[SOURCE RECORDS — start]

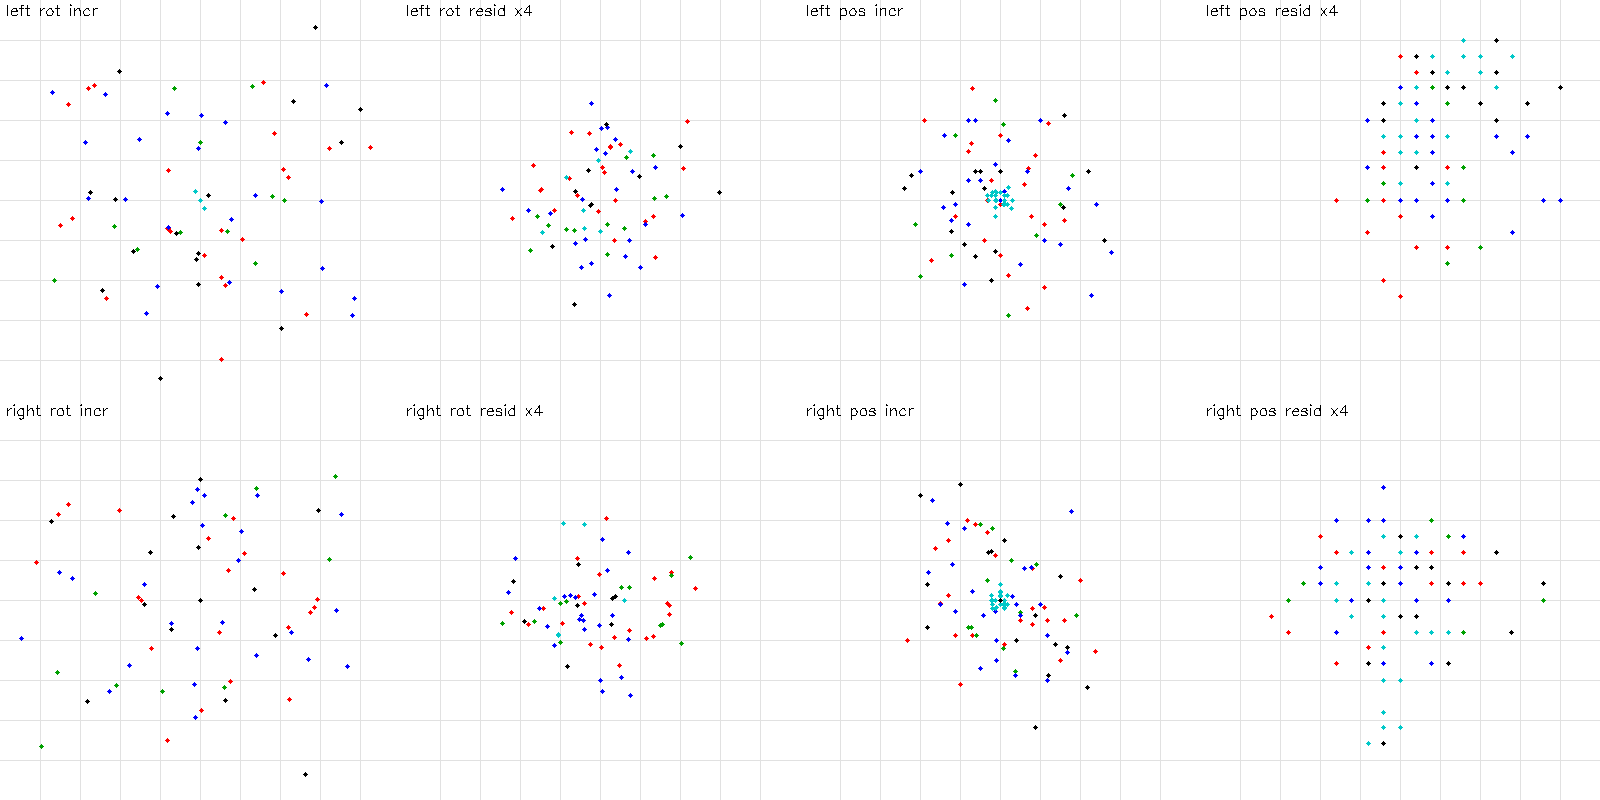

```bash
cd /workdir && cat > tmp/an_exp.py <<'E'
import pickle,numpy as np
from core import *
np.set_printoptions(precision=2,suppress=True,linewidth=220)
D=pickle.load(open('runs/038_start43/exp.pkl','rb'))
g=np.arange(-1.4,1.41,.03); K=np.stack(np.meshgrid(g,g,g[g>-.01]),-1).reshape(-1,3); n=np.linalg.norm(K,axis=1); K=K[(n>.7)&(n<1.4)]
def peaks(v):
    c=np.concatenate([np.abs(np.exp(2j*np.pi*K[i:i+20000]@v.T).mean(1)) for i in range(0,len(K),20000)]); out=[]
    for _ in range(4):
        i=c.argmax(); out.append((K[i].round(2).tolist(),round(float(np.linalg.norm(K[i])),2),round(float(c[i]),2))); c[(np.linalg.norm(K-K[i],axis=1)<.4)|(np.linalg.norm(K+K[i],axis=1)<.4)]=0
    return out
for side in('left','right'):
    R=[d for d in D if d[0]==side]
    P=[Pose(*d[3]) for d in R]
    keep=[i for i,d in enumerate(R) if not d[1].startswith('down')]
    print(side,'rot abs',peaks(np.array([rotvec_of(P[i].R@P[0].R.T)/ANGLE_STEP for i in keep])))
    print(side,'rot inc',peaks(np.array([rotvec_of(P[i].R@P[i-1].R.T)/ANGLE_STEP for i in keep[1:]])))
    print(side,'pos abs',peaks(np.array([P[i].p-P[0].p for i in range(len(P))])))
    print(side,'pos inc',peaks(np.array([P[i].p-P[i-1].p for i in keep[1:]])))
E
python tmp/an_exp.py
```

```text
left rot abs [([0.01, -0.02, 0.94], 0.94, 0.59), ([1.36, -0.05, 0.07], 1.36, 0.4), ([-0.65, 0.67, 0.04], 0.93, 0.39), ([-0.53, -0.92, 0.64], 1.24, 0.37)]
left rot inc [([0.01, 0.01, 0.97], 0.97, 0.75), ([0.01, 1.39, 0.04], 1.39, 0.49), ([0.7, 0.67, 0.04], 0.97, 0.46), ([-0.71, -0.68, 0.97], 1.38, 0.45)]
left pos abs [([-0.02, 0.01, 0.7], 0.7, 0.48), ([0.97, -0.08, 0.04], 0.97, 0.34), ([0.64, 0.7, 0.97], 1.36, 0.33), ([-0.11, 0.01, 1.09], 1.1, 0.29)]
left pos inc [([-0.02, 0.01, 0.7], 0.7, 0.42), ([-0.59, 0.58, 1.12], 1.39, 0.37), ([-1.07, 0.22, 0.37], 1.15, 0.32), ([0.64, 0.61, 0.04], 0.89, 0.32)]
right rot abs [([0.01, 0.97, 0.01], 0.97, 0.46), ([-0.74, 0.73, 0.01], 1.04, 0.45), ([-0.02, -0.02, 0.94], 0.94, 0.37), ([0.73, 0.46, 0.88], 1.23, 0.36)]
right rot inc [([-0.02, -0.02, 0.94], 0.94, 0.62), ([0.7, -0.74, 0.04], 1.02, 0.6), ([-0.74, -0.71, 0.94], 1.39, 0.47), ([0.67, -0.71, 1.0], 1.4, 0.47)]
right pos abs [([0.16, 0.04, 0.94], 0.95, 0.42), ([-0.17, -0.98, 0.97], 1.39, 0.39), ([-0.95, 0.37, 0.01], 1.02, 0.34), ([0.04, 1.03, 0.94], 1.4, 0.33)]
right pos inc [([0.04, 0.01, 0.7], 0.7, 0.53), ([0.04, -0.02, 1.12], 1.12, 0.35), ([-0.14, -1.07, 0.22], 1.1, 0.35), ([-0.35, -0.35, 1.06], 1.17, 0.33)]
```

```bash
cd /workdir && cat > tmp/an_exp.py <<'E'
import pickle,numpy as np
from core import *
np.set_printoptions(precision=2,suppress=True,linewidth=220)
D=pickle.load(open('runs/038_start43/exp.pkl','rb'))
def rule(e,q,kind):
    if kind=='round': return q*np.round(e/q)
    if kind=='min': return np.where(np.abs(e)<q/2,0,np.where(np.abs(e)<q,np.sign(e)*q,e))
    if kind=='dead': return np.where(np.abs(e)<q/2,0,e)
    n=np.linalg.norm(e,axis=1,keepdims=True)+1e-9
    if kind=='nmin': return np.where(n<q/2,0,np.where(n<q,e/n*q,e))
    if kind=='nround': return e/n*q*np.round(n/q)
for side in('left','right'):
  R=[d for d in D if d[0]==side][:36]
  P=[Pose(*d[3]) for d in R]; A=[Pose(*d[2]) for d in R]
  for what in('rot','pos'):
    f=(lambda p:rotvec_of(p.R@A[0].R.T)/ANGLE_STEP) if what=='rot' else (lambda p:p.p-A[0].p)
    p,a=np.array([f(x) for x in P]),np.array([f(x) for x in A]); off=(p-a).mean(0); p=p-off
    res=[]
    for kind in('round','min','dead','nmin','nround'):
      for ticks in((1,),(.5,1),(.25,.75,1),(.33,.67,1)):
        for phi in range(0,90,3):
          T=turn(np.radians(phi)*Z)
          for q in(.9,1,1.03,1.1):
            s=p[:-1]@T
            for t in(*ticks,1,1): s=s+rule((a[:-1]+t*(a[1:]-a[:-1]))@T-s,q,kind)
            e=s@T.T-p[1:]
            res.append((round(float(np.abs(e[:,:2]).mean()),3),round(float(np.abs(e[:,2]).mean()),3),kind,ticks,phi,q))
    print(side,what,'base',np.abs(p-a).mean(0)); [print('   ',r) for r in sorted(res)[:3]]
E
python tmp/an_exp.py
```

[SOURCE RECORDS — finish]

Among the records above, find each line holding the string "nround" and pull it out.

    if kind=='nround': return e/n*q*np.round(n/q)
    for kind in('round','min','dead','nmin','nround'):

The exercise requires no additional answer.